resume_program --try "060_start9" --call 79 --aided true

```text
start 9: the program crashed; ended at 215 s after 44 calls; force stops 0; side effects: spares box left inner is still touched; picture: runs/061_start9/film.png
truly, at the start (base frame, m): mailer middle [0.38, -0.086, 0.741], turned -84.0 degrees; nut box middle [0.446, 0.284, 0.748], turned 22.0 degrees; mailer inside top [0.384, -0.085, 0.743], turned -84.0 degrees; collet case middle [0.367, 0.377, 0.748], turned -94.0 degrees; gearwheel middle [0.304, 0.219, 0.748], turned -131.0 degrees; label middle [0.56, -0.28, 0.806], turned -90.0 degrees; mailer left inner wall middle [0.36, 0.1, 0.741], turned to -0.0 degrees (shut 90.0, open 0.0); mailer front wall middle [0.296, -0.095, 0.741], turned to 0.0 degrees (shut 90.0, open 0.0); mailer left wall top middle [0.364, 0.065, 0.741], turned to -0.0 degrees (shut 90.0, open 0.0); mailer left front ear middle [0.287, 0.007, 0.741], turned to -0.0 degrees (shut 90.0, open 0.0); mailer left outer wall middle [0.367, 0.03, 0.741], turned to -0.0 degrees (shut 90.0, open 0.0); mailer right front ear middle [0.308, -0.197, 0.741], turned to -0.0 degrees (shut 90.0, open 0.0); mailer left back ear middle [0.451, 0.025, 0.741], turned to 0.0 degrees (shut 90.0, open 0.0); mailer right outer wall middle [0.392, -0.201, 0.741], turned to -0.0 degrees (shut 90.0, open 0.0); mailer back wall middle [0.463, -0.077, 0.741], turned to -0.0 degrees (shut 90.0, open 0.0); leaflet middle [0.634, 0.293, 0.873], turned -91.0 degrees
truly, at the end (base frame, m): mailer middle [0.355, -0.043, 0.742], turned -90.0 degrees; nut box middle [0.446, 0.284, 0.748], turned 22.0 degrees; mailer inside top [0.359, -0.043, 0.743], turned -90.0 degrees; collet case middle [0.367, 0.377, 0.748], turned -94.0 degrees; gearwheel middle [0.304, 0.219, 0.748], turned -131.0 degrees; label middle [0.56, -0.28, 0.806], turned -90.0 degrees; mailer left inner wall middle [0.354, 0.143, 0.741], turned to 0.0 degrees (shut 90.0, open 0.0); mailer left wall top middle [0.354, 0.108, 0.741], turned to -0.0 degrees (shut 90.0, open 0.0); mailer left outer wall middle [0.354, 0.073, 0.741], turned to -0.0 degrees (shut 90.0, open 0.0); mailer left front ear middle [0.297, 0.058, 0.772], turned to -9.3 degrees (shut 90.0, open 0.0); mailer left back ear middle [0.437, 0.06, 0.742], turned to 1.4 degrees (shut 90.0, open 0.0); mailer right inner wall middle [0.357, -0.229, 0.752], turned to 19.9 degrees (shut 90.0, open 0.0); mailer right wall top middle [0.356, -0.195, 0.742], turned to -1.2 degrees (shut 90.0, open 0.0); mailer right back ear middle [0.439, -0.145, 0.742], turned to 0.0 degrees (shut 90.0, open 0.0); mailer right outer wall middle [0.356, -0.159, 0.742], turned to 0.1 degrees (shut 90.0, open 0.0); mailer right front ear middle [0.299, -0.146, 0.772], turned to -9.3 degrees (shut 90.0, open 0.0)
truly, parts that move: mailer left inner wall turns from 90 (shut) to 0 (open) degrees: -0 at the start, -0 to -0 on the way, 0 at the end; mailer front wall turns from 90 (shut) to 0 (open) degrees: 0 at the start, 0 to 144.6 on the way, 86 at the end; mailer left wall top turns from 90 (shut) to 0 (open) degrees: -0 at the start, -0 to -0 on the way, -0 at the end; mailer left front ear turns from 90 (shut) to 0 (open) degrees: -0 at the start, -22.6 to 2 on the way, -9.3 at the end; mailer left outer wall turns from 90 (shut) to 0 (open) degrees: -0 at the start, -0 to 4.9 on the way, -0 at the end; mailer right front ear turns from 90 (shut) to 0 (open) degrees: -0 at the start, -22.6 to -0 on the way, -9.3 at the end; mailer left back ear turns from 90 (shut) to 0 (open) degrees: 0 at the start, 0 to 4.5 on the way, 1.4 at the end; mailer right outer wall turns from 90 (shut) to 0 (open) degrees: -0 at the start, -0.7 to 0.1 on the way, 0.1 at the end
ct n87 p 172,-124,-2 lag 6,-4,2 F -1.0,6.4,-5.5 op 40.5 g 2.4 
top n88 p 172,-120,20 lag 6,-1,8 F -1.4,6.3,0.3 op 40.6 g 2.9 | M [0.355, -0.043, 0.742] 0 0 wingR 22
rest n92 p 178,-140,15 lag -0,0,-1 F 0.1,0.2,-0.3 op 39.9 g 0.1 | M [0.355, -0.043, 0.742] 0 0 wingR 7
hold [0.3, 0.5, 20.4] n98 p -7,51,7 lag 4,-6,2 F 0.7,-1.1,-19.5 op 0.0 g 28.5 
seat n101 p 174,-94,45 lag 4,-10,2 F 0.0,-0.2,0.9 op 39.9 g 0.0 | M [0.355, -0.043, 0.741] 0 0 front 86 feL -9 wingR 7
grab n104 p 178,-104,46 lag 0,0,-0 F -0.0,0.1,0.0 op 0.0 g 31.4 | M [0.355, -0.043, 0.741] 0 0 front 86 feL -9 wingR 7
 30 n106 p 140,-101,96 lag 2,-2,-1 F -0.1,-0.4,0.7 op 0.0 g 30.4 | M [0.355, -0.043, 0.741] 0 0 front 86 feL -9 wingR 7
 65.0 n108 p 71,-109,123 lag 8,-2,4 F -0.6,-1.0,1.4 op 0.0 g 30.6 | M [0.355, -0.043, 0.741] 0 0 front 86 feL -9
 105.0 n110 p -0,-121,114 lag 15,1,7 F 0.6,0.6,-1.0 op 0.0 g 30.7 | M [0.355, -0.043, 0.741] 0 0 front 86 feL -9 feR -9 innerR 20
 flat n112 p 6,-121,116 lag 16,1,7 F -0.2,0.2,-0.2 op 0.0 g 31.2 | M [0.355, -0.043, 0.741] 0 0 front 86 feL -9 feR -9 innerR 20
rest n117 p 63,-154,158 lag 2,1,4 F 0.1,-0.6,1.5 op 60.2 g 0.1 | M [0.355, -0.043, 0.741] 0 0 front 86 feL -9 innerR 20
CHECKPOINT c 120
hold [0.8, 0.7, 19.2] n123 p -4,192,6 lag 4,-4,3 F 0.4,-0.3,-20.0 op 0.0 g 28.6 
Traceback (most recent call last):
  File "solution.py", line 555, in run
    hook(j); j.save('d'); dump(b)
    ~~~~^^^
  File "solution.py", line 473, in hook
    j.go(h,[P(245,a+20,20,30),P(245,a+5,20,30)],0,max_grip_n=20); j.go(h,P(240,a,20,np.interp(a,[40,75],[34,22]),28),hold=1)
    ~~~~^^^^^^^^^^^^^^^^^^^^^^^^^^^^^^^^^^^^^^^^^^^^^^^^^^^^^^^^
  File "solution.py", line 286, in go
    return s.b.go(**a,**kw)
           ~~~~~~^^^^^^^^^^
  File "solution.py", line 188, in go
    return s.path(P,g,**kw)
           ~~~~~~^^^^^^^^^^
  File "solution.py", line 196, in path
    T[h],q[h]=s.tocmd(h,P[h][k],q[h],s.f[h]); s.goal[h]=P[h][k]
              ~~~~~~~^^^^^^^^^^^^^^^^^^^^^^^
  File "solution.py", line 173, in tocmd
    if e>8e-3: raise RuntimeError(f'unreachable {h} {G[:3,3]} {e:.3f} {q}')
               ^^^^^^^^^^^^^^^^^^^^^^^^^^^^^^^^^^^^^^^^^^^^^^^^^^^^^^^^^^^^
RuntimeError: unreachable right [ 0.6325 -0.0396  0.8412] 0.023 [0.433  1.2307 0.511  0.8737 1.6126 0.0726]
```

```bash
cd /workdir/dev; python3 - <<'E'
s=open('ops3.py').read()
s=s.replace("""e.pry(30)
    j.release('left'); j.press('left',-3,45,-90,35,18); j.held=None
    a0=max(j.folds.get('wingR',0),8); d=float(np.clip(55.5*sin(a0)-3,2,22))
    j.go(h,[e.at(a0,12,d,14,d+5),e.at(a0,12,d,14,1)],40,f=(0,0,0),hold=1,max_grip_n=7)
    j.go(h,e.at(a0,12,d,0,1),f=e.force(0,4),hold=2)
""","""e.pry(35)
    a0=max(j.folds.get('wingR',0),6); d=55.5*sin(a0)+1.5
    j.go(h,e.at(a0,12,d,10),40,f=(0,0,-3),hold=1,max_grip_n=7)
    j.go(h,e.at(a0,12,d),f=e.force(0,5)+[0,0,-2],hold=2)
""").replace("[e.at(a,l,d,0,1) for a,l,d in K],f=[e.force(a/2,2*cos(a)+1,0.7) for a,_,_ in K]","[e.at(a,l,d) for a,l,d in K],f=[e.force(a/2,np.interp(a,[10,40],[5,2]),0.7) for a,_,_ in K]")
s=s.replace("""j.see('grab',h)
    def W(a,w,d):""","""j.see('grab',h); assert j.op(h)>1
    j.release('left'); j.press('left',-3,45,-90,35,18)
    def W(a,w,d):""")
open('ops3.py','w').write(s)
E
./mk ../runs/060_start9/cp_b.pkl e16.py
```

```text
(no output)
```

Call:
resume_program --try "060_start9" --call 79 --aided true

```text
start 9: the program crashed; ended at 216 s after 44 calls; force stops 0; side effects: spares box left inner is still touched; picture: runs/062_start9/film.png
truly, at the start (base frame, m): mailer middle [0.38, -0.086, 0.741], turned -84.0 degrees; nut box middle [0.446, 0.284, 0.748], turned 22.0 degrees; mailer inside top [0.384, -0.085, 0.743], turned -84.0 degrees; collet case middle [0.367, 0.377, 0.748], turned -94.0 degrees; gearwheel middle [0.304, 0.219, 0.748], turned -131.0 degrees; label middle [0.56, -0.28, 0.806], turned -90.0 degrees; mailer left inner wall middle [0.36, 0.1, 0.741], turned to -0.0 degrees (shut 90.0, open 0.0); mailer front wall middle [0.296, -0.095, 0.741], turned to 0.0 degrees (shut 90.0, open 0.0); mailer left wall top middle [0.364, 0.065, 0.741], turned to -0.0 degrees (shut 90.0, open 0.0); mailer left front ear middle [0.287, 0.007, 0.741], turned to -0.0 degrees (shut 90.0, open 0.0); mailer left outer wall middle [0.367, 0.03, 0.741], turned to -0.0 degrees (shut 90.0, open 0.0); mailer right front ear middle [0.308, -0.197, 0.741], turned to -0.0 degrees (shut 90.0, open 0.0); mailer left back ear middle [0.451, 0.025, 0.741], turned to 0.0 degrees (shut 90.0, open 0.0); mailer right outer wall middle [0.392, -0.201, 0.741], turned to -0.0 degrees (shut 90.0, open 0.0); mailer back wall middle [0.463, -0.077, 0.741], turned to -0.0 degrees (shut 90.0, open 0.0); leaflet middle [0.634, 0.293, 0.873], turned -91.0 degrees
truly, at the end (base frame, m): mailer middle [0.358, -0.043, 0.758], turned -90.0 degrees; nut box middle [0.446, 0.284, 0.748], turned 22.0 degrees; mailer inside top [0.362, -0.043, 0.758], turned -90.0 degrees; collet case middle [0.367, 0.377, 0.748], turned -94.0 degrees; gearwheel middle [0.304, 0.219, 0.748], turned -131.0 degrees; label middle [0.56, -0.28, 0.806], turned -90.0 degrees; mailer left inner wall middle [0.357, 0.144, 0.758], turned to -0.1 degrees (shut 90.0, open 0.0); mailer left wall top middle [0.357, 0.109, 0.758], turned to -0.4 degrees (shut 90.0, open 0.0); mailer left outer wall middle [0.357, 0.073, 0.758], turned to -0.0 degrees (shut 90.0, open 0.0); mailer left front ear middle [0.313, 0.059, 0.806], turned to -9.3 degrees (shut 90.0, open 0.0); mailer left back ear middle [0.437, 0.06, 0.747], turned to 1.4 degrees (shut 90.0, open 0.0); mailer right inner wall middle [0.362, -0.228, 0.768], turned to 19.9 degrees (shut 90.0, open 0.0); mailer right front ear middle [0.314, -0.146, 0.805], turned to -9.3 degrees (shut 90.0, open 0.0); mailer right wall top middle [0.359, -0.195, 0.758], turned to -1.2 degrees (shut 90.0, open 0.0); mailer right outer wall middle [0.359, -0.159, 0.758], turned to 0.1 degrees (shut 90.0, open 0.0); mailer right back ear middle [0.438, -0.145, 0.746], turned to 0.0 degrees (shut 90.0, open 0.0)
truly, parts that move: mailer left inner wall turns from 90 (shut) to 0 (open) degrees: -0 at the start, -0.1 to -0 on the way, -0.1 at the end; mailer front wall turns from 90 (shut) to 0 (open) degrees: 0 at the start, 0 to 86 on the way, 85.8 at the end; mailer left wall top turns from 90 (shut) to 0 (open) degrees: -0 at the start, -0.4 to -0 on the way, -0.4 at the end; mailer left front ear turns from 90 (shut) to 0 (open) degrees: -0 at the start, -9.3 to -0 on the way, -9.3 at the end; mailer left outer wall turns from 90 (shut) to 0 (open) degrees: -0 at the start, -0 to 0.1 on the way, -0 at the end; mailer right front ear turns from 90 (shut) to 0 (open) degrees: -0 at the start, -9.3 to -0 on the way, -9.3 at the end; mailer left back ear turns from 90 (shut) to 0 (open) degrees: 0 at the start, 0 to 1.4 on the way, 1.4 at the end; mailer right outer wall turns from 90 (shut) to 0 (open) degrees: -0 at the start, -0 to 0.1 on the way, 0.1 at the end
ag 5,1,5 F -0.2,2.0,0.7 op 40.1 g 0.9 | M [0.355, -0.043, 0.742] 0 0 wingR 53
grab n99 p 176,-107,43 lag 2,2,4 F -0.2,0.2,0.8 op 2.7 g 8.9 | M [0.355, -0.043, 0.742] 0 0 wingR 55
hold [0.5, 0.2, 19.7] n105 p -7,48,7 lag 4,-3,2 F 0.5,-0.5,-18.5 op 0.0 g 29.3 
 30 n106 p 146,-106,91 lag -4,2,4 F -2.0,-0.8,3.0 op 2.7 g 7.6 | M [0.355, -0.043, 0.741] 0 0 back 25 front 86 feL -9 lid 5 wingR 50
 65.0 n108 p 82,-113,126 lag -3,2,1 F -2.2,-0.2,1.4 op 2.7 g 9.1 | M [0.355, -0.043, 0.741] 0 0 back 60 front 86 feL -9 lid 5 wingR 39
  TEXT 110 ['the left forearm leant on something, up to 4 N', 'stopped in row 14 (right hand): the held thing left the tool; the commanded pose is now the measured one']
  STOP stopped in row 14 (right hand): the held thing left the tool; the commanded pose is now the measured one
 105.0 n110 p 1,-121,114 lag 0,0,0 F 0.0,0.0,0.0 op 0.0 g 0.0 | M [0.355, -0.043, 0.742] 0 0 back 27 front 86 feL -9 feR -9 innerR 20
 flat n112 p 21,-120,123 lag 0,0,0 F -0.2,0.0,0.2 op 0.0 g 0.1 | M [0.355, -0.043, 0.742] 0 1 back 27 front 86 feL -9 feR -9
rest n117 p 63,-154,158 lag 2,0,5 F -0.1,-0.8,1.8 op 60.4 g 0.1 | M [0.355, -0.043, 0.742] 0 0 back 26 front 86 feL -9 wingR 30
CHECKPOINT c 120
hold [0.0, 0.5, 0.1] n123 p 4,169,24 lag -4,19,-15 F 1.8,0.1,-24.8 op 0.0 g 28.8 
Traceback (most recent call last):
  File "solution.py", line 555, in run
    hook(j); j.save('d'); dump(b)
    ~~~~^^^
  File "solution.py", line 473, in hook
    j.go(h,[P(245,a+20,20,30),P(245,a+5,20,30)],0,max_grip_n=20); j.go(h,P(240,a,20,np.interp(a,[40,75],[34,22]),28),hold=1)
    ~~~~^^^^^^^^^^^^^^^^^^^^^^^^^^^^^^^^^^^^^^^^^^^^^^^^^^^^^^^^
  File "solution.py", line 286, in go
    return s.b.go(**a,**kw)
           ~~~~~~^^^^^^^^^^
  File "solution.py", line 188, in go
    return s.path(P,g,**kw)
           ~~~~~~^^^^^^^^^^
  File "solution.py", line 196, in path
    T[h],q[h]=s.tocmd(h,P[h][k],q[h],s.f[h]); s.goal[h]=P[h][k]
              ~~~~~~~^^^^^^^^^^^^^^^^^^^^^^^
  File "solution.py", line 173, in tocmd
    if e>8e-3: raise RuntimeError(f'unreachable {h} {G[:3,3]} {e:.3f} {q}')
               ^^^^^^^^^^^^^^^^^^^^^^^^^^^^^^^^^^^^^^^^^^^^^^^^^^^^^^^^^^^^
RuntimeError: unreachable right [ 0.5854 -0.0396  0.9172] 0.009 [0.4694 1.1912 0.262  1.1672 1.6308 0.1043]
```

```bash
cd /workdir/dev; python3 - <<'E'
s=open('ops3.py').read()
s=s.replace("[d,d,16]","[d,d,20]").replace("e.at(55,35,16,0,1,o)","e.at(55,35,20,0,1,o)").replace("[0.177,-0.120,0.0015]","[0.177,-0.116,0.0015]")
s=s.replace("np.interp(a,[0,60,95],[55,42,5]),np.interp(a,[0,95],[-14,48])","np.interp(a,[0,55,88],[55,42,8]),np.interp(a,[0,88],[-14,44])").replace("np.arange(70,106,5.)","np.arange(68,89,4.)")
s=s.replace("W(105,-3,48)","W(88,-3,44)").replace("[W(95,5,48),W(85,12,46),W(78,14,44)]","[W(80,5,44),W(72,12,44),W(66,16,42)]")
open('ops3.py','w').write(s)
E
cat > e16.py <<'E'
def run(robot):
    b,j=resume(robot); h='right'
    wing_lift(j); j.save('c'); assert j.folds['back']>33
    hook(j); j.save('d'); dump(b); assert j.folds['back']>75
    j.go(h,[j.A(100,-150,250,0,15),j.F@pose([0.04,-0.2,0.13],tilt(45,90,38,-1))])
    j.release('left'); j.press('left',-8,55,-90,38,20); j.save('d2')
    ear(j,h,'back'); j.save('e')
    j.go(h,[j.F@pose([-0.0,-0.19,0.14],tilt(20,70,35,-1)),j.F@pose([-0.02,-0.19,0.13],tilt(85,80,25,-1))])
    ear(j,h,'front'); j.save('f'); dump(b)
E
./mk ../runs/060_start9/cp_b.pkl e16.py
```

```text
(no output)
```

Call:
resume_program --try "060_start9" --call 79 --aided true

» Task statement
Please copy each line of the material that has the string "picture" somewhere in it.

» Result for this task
start 9: the program crashed; ended at 215 s after 44 calls; force stops 0; side effects: spares box left inner is still touched; picture: runs/061_start9/film.png
start 9: the program crashed; ended at 216 s after 44 calls; force stops 0; side effects: spares box left inner is still touched; picture: runs/062_start9/film.png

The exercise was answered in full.